Журавлев выбрался из машины, кивнул Зимину, а водителю крикнул:

— Цел будет твой шеф! Спрячься ты от греха, пока я тебя не упрятал!

Он махнул Зяме рукой, приглашая того в свою машину. Зимин, к счастью, не стал артачиться и спокойно уселся на переднее сиденье.

— Чем у тебя тут воняет? — недовольно вертя носом, вопросил он, когда подполковник втиснулся за руль и захлопнул дверь. — Навоз вы курите, что ли?

— Хрен, завернутый в газету, заменяет сигарету, — рассеянно сообщил ему Журавлев, вынимая из кармана пачку «Тройки».

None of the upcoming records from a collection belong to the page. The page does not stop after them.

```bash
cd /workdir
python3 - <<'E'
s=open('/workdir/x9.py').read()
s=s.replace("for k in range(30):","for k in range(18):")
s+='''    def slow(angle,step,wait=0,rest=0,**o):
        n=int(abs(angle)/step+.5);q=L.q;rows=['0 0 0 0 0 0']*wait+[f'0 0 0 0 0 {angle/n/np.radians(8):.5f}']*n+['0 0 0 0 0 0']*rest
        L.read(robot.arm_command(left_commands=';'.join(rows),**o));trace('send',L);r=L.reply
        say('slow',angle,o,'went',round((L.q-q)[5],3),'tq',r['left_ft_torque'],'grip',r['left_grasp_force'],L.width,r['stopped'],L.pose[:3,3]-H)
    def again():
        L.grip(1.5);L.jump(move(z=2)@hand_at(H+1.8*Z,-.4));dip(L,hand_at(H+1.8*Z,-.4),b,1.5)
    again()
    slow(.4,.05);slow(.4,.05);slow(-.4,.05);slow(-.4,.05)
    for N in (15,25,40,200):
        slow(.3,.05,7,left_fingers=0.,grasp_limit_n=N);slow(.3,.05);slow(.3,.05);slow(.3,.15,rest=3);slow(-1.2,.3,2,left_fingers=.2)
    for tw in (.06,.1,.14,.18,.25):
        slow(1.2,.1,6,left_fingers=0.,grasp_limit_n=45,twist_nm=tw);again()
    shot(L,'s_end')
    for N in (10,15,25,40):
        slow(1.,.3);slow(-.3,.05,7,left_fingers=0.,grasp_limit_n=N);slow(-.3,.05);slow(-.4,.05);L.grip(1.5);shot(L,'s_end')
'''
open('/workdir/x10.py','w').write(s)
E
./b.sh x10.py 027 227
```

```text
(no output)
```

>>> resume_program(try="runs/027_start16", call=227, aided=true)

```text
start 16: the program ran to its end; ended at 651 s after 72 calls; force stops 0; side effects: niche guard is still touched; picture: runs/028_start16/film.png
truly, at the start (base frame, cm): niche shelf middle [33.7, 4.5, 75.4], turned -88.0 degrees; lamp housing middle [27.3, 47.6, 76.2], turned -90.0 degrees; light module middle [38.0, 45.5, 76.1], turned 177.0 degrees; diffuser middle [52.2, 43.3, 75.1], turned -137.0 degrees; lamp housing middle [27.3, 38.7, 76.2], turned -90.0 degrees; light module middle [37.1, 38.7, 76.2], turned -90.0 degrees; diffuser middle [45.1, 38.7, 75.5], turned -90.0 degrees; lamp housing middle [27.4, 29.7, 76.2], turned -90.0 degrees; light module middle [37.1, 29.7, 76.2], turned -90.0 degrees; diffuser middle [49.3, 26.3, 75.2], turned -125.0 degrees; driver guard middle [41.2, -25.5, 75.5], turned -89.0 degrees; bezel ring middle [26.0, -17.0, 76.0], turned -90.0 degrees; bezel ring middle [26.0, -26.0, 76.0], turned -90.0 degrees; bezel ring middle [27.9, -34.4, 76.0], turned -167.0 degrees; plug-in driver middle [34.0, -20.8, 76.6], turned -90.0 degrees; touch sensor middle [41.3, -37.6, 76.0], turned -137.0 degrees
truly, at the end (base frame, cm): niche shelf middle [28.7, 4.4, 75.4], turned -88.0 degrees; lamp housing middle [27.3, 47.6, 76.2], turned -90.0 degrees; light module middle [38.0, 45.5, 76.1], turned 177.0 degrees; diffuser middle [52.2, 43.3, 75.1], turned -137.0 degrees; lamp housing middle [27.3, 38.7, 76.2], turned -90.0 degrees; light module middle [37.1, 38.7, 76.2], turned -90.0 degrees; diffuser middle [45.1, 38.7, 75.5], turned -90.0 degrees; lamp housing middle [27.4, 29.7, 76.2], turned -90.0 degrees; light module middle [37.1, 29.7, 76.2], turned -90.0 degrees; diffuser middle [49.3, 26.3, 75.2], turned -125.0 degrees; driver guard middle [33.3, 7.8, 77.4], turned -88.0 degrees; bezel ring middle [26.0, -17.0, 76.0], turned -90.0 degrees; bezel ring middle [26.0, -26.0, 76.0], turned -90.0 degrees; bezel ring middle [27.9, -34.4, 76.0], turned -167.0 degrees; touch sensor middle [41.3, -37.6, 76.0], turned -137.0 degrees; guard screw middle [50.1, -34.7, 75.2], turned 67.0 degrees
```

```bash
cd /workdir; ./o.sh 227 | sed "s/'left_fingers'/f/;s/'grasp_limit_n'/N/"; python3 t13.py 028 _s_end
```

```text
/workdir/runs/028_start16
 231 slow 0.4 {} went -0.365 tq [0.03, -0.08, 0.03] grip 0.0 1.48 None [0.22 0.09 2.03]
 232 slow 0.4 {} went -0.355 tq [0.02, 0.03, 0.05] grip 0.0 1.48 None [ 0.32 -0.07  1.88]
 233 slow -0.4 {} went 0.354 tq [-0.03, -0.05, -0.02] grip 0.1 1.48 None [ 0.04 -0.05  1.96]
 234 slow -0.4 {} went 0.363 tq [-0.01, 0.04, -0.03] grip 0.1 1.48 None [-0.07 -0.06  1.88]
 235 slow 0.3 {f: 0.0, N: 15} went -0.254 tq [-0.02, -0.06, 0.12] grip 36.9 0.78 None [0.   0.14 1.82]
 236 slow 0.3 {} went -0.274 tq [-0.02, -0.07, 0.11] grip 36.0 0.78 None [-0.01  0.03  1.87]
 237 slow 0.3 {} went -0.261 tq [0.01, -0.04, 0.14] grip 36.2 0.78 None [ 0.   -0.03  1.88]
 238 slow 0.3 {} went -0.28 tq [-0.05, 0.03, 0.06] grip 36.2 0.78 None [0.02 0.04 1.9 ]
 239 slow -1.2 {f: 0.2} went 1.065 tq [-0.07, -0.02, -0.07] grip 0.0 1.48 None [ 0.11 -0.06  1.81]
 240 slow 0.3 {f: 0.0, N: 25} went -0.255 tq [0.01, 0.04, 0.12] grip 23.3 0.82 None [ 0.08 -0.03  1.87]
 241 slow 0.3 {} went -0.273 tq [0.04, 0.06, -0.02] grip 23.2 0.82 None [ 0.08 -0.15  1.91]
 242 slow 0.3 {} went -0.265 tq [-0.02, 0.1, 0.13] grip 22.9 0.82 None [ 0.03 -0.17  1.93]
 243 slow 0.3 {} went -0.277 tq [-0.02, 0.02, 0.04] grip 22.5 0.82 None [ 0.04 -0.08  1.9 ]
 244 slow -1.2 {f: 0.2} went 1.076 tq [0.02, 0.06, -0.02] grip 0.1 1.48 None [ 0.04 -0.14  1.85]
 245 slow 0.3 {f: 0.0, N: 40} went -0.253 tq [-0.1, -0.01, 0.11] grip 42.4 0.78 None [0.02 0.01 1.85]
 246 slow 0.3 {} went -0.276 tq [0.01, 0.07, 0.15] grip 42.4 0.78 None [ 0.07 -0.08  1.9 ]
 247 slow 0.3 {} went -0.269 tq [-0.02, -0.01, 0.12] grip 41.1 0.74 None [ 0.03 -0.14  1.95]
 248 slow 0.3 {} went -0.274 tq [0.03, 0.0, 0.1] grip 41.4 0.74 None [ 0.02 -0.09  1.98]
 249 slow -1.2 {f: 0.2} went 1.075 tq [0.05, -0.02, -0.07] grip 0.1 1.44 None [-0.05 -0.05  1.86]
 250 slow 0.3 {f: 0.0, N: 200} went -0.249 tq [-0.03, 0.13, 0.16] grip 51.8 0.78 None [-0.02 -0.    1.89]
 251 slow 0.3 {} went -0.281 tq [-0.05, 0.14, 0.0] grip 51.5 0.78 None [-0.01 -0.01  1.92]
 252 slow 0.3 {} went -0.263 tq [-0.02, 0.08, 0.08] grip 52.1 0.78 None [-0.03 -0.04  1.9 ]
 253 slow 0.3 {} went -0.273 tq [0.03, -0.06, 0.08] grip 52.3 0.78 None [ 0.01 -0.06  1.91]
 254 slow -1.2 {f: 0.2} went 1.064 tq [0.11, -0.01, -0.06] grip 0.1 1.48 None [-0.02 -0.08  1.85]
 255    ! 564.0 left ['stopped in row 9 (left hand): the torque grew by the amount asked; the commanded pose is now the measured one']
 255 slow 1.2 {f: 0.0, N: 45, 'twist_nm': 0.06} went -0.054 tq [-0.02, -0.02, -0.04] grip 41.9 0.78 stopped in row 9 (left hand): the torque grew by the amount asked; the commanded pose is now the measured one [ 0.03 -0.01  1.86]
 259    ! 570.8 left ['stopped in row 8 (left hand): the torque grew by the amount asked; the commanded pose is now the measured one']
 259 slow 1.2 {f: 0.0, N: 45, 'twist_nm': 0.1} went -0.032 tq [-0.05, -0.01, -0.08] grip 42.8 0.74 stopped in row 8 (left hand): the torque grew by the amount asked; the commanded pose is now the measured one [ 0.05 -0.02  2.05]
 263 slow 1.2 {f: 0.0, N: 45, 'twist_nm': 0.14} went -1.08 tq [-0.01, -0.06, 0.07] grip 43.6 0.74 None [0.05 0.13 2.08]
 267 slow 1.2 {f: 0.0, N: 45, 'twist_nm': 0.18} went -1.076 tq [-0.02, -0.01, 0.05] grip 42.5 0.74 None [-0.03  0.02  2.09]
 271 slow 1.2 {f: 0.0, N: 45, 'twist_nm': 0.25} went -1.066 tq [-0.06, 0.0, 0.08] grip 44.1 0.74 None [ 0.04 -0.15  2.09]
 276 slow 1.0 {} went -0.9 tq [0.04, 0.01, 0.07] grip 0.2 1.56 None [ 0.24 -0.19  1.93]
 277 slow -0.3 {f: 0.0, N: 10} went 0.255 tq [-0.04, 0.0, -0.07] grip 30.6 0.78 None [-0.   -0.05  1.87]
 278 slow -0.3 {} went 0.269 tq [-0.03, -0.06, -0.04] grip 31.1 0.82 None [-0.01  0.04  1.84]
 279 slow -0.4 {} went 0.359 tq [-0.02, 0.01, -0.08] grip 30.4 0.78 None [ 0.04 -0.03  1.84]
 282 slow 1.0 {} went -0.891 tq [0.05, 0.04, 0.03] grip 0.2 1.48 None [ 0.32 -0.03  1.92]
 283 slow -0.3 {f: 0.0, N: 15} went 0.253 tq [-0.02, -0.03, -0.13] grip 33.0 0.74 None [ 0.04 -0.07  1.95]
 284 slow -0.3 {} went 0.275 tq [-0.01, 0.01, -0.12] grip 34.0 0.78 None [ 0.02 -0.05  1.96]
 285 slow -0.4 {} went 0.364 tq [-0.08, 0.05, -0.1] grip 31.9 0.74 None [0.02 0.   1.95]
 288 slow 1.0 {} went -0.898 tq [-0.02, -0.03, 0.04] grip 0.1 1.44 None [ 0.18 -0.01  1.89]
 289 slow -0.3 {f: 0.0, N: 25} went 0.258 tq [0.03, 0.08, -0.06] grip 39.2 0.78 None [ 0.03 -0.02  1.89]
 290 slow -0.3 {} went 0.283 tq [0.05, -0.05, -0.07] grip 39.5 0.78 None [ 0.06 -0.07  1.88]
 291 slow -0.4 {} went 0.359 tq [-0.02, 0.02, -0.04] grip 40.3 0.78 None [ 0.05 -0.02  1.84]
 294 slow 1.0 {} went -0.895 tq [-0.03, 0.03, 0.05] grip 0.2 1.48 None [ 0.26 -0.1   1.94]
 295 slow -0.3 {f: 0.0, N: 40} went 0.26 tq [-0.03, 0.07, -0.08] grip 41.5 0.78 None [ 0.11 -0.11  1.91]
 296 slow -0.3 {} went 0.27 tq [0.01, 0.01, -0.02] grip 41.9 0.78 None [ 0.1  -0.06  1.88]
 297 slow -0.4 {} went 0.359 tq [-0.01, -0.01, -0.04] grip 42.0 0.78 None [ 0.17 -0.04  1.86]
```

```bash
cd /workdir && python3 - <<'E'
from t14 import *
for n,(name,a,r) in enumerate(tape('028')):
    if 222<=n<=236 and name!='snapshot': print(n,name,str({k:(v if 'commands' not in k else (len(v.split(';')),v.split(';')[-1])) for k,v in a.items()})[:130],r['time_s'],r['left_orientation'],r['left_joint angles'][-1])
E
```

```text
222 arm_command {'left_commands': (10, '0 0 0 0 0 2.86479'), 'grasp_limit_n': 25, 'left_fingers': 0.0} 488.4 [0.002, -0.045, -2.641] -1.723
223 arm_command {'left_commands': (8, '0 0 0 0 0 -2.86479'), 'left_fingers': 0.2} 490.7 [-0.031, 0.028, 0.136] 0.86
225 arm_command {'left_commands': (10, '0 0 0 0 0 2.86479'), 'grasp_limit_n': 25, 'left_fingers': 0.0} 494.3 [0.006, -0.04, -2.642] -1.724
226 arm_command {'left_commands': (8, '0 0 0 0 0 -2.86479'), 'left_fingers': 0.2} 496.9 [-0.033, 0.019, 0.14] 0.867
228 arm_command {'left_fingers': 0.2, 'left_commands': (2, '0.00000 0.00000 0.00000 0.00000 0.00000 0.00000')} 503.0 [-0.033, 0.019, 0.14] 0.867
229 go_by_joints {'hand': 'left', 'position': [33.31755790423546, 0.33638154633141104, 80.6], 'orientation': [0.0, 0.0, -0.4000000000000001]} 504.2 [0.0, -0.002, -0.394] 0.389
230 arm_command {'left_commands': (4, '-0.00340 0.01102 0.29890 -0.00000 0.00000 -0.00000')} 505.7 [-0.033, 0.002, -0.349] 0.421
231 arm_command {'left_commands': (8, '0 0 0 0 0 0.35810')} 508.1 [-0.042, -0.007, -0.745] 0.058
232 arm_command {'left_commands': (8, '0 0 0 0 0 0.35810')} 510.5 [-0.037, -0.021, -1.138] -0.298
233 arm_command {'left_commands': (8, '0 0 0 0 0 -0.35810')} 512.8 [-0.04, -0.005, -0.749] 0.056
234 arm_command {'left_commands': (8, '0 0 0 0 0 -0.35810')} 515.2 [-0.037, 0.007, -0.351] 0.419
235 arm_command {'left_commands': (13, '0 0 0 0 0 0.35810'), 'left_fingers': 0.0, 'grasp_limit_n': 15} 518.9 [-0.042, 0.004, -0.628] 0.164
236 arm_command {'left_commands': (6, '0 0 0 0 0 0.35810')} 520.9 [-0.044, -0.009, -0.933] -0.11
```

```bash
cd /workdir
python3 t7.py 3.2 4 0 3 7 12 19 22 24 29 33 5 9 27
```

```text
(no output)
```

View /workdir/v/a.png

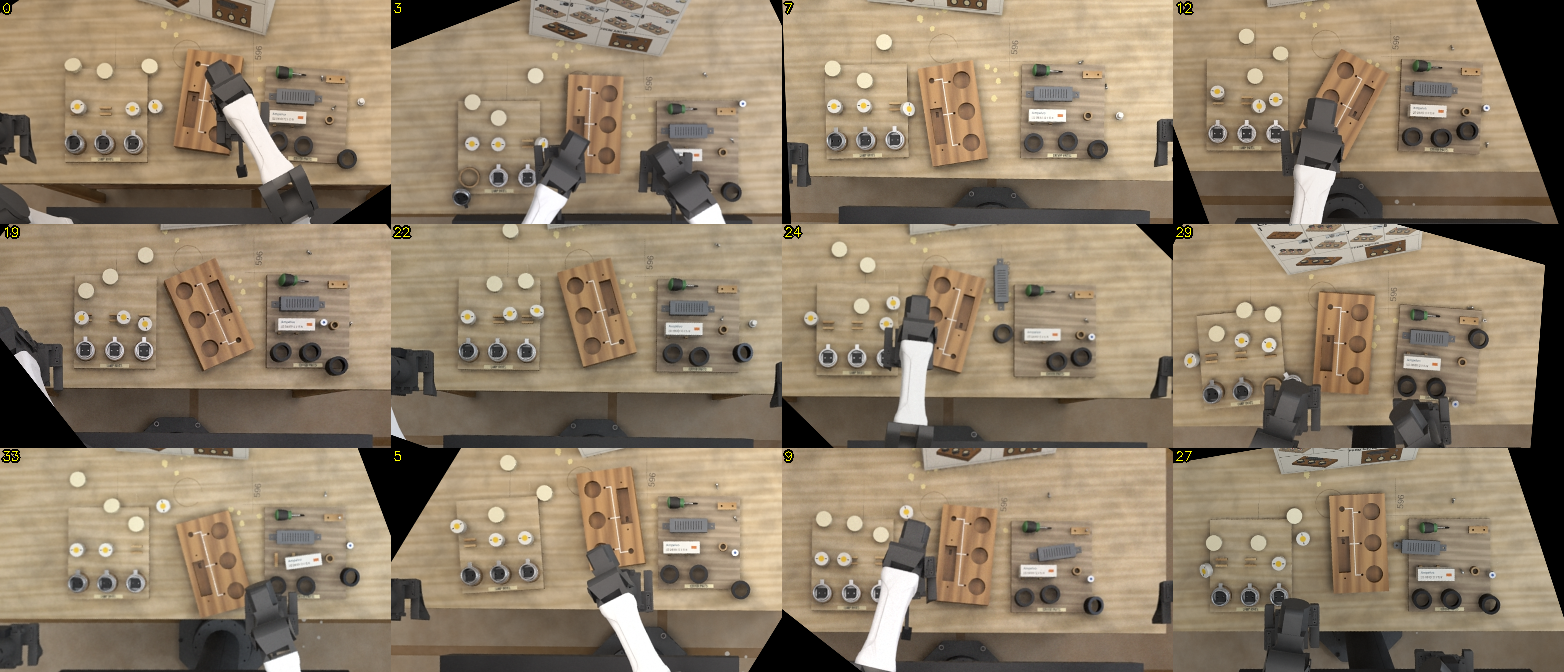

Покосившись на эту пачку, Зимин поспешно выдернул откуда-то из-под пальто длинную тонкую сигару, прикурил от бензиновой зажигалки и только после этого дал огня подполковнику. Журавлев на палец опустил стекло, чтобы вытягивало дым, и глубоко, нервно затянулся. В зеркале заднего вида маячил водитель Зимина, который так и не сел за руль, а, поставив торчком воротник куртки, растопырив руки и ежась на пронизывающем насквозь ветру, прохаживался взад-вперед вдоль забрызганного слякотью борта «мерседеса».

Пролетающие мимо машины теперь не снижали скорость: обитающий в придорожных кустах сине-белый хищник уже поймал жирную добычу, и, пока он ее потрошил, остальная дичь могла его не опасаться. Так, по крайней мере, это выглядело со стороны, и проезжающие водители наверняка сочувственно и вместе с тем злорадно улыбались при виде этой картины: огромный черный «мерин», сиротливо приткнувшийся позади милицейской «Волги». Сочувствие относилось к собрату-водителю, угодившему в лапы дорожного патруля, а злорадство — к ворюге, разбогатевшему за чужой счет и свысока плюющему на все законы, в том числе и на правила дорожного движения. Вот и пойми ее, загадочную русскую душу! Ведь и сочувствие их, и злорадство адресованы одному и тому же человеку…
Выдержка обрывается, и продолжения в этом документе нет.